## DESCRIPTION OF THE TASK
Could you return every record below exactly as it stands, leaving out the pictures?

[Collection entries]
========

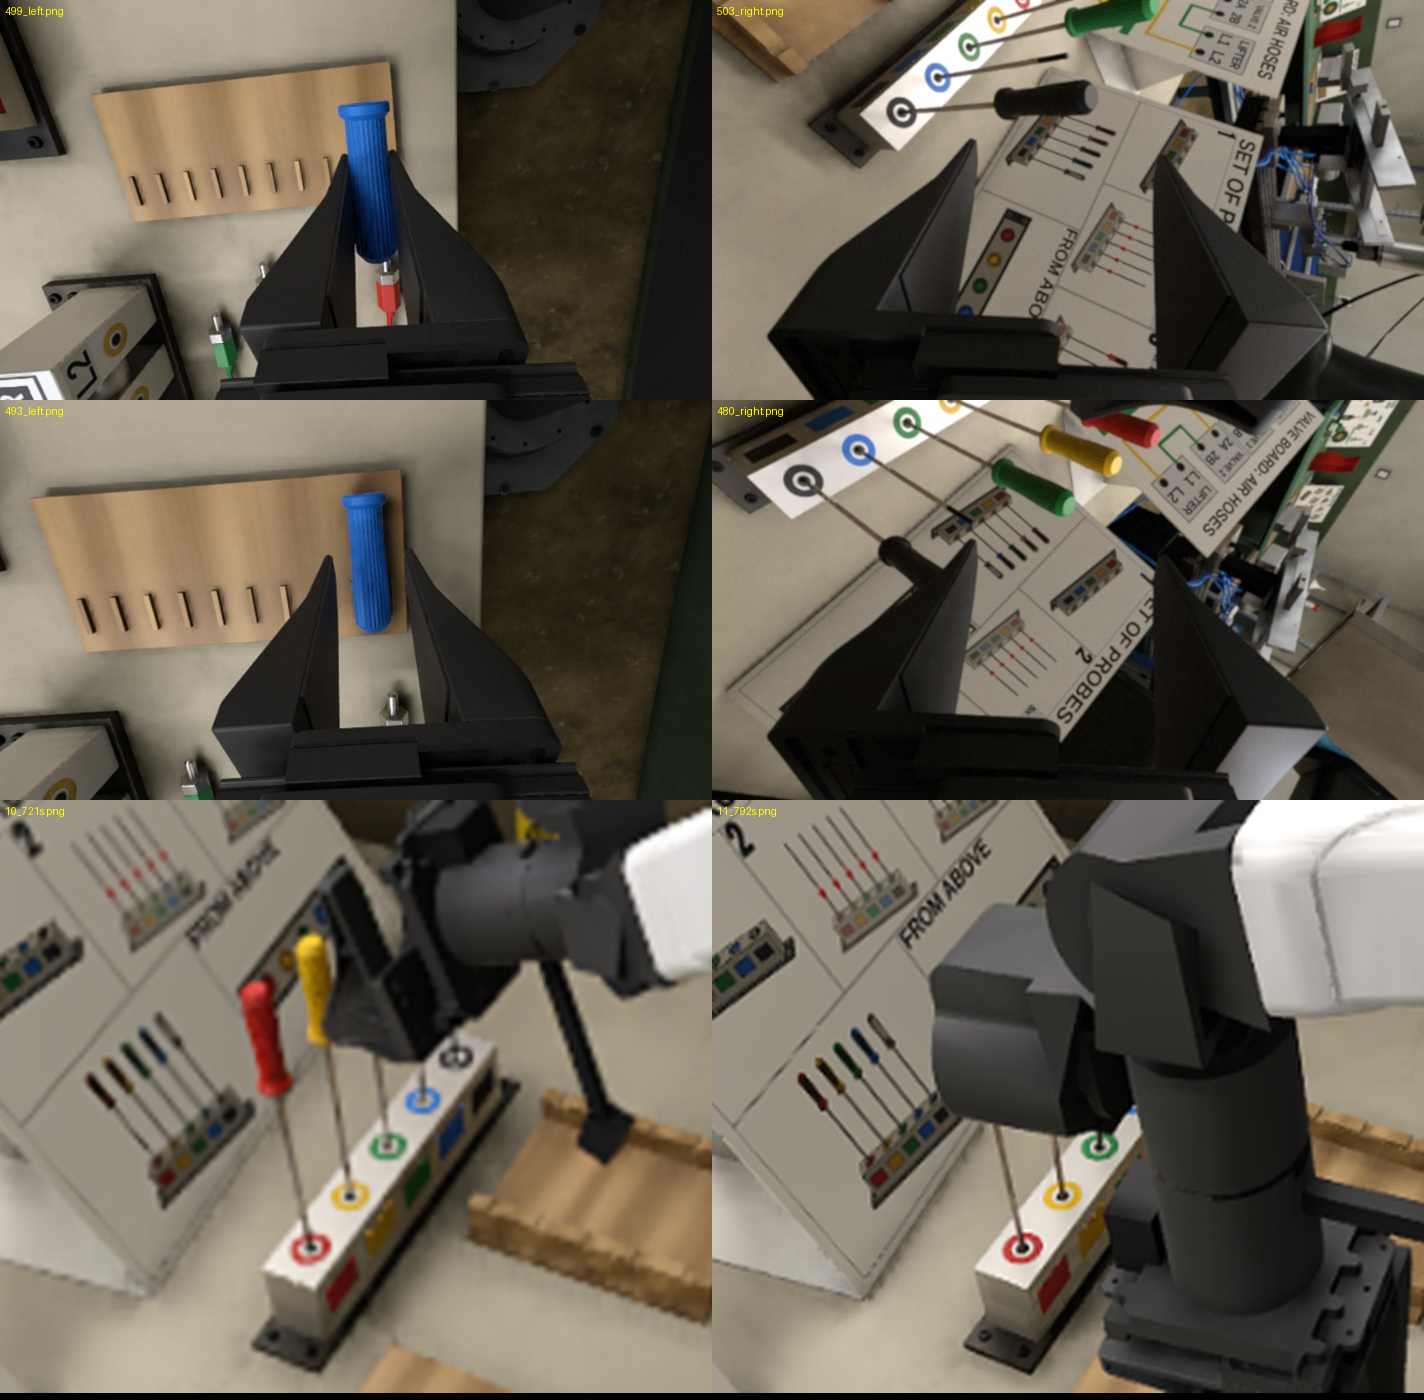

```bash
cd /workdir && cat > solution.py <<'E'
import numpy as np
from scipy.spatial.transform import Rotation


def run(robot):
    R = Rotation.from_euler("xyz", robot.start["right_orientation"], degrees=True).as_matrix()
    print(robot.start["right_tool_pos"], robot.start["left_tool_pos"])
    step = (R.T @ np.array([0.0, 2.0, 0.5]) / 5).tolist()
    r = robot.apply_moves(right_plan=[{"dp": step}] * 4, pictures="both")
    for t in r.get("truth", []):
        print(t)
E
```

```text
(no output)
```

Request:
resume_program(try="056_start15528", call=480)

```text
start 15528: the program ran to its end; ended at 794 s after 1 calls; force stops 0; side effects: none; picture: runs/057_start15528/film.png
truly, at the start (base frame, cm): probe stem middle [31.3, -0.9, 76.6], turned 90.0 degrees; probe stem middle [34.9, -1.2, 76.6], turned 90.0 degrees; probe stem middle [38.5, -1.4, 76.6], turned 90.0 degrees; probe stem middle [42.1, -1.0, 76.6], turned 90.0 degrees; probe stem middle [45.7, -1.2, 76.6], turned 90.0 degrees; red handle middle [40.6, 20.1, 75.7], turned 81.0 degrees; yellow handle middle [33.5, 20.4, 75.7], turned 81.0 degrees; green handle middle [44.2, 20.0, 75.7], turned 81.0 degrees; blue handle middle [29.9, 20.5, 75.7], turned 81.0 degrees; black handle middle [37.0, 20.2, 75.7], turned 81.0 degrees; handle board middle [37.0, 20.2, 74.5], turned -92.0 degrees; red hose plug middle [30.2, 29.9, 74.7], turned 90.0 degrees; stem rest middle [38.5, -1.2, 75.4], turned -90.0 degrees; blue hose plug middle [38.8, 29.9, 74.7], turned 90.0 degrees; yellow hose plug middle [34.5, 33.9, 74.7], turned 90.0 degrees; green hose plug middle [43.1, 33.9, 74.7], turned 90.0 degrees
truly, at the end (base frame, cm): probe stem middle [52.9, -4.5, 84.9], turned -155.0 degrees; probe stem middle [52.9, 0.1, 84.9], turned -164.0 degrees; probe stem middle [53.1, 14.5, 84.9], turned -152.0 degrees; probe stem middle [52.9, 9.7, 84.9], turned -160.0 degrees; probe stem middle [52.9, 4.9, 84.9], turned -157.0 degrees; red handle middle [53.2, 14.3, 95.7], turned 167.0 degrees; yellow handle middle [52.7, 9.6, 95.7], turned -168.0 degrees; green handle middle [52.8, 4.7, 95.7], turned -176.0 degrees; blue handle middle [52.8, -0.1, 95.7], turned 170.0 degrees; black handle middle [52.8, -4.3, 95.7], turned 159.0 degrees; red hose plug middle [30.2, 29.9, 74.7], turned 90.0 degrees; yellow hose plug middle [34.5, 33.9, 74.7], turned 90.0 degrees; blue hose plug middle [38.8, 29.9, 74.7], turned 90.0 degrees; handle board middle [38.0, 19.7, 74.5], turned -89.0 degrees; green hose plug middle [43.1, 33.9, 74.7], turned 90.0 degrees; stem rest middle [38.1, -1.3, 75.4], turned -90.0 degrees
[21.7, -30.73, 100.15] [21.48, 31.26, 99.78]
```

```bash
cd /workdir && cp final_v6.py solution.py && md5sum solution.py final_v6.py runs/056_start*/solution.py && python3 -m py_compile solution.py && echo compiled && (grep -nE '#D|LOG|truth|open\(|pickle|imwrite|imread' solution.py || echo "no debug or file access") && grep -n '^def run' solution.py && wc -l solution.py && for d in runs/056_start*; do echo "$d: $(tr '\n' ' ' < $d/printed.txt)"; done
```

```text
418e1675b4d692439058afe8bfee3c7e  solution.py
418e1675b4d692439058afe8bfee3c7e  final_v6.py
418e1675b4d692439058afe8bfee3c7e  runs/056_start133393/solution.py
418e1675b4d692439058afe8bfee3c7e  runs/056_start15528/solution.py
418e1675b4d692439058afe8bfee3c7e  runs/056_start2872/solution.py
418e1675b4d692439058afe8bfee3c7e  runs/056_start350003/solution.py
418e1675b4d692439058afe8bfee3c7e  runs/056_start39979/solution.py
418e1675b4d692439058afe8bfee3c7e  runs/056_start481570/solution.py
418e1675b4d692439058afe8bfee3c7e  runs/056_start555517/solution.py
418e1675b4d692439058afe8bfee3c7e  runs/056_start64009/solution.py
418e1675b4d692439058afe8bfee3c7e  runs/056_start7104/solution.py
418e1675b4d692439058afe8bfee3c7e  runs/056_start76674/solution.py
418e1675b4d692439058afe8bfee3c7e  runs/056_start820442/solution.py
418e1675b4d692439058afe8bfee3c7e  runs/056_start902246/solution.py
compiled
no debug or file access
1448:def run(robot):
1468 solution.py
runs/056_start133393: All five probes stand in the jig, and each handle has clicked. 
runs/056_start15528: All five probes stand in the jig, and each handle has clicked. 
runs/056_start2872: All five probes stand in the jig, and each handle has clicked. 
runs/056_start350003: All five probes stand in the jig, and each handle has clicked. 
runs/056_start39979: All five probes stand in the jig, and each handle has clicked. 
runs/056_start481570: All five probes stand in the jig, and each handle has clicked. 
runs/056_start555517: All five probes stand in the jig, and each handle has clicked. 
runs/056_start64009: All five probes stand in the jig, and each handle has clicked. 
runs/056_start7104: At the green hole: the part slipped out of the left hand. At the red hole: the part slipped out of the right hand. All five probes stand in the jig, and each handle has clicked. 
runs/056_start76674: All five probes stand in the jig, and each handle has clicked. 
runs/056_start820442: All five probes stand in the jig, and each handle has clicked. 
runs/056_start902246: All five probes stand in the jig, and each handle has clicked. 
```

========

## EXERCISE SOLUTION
```bash
cd /workdir && cat > solution.py <<'E'
import numpy as np
from scipy.spatial.transform import Rotation


def run(robot):
    R = Rotation.from_euler("xyz", robot.start["right_orientation"], degrees=True).as_matrix()
    print(robot.start["right_tool_pos"], robot.start["left_tool_pos"])
    step = (R.T @ np.array([0.0, 2.0, 0.5]) / 5).tolist()
    r = robot.apply_moves(right_plan=[{"dp": step}] * 4, pictures="both")
    for t in r.get("truth", []):
        print(t)
E
```

```text
(no output)
```

Request:
resume_program(try="056_start15528", call=480)

```text
start 15528: the program ran to its end; ended at 794 s after 1 calls; force stops 0; side effects: none; picture: runs/057_start15528/film.png
truly, at the start (base frame, cm): probe stem middle [31.3, -0.9, 76.6], turned 90.0 degrees; probe stem middle [34.9, -1.2, 76.6], turned 90.0 degrees; probe stem middle [38.5, -1.4, 76.6], turned 90.0 degrees; probe stem middle [42.1, -1.0, 76.6], turned 90.0 degrees; probe stem middle [45.7, -1.2, 76.6], turned 90.0 degrees; red handle middle [40.6, 20.1, 75.7], turned 81.0 degrees; yellow handle middle [33.5, 20.4, 75.7], turned 81.0 degrees; green handle middle [44.2, 20.0, 75.7], turned 81.0 degrees; blue handle middle [29.9, 20.5, 75.7], turned 81.0 degrees; black handle middle [37.0, 20.2, 75.7], turned 81.0 degrees; handle board middle [37.0, 20.2, 74.5], turned -92.0 degrees; red hose plug middle [30.2, 29.9, 74.7], turned 90.0 degrees; stem rest middle [38.5, -1.2, 75.4], turned -90.0 degrees; blue hose plug middle [38.8, 29.9, 74.7], turned 90.0 degrees; yellow hose plug middle [34.5, 33.9, 74.7], turned 90.0 degrees; green hose plug middle [43.1, 33.9, 74.7], turned 90.0 degrees
truly, at the end (base frame, cm): probe stem middle [52.9, -4.5, 84.9], turned -155.0 degrees; probe stem middle [52.9, 0.1, 84.9], turned -164.0 degrees; probe stem middle [53.1, 14.5, 84.9], turned -152.0 degrees; probe stem middle [52.9, 9.7, 84.9], turned -160.0 degrees; probe stem middle [52.9, 4.9, 84.9], turned -157.0 degrees; red handle middle [53.2, 14.3, 95.7], turned 167.0 degrees; yellow handle middle [52.7, 9.6, 95.7], turned -168.0 degrees; green handle middle [52.8, 4.7, 95.7], turned -176.0 degrees; blue handle middle [52.8, -0.1, 95.7], turned 170.0 degrees; black handle middle [52.8, -4.3, 95.7], turned 159.0 degrees; red hose plug middle [30.2, 29.9, 74.7], turned 90.0 degrees; yellow hose plug middle [34.5, 33.9, 74.7], turned 90.0 degrees; blue hose plug middle [38.8, 29.9, 74.7], turned 90.0 degrees; handle board middle [38.0, 19.7, 74.5], turned -89.0 degrees; green hose plug middle [43.1, 33.9, 74.7], turned 90.0 degrees; stem rest middle [38.1, -1.3, 75.4], turned -90.0 degrees
[21.7, -30.73, 100.15] [21.48, 31.26, 99.78]
```

```bash
cd /workdir && cp final_v6.py solution.py && md5sum solution.py final_v6.py runs/056_start*/solution.py && python3 -m py_compile solution.py && echo compiled && (grep -nE '#D|LOG|truth|open\(|pickle|imwrite|imread' solution.py || echo "no debug or file access") && grep -n '^def run' solution.py && wc -l solution.py && for d in runs/056_start*; do echo "$d: $(tr '\n' ' ' < $d/printed.txt)"; done
```

```text
418e1675b4d692439058afe8bfee3c7e  solution.py
418e1675b4d692439058afe8bfee3c7e  final_v6.py
418e1675b4d692439058afe8bfee3c7e  runs/056_start133393/solution.py
418e1675b4d692439058afe8bfee3c7e  runs/056_start15528/solution.py
418e1675b4d692439058afe8bfee3c7e  runs/056_start2872/solution.py
418e1675b4d692439058afe8bfee3c7e  runs/056_start350003/solution.py
418e1675b4d692439058afe8bfee3c7e  runs/056_start39979/solution.py
418e1675b4d692439058afe8bfee3c7e  runs/056_start481570/solution.py
418e1675b4d692439058afe8bfee3c7e  runs/056_start555517/solution.py
418e1675b4d692439058afe8bfee3c7e  runs/056_start64009/solution.py
418e1675b4d692439058afe8bfee3c7e  runs/056_start7104/solution.py
418e1675b4d692439058afe8bfee3c7e  runs/056_start76674/solution.py
418e1675b4d692439058afe8bfee3c7e  runs/056_start820442/solution.py
418e1675b4d692439058afe8bfee3c7e  runs/056_start902246/solution.py
compiled
no debug or file access
1448:def run(robot):
1468 solution.py
runs/056_start133393: All five probes stand in the jig, and each handle has clicked. 
runs/056_start15528: All five probes stand in the jig, and each handle has clicked. 
runs/056_start2872: All five probes stand in the jig, and each handle has clicked. 
runs/056_start350003: All five probes stand in the jig, and each handle has clicked. 
runs/056_start39979: All five probes stand in the jig, and each handle has clicked. 
runs/056_start481570: All five probes stand in the jig, and each handle has clicked. 
runs/056_start555517: All five probes stand in the jig, and each handle has clicked. 
runs/056_start64009: All five probes stand in the jig, and each handle has clicked. 
runs/056_start7104: At the green hole: the part slipped out of the left hand. At the red hole: the part slipped out of the right hand. All five probes stand in the jig, and each handle has clicked. 
runs/056_start76674: All five probes stand in the jig, and each handle has clicked. 
runs/056_start820442: All five probes stand in the jig, and each handle has clicked. 
runs/056_start902246: All five probes stand in the jig, and each handle has clicked. 
```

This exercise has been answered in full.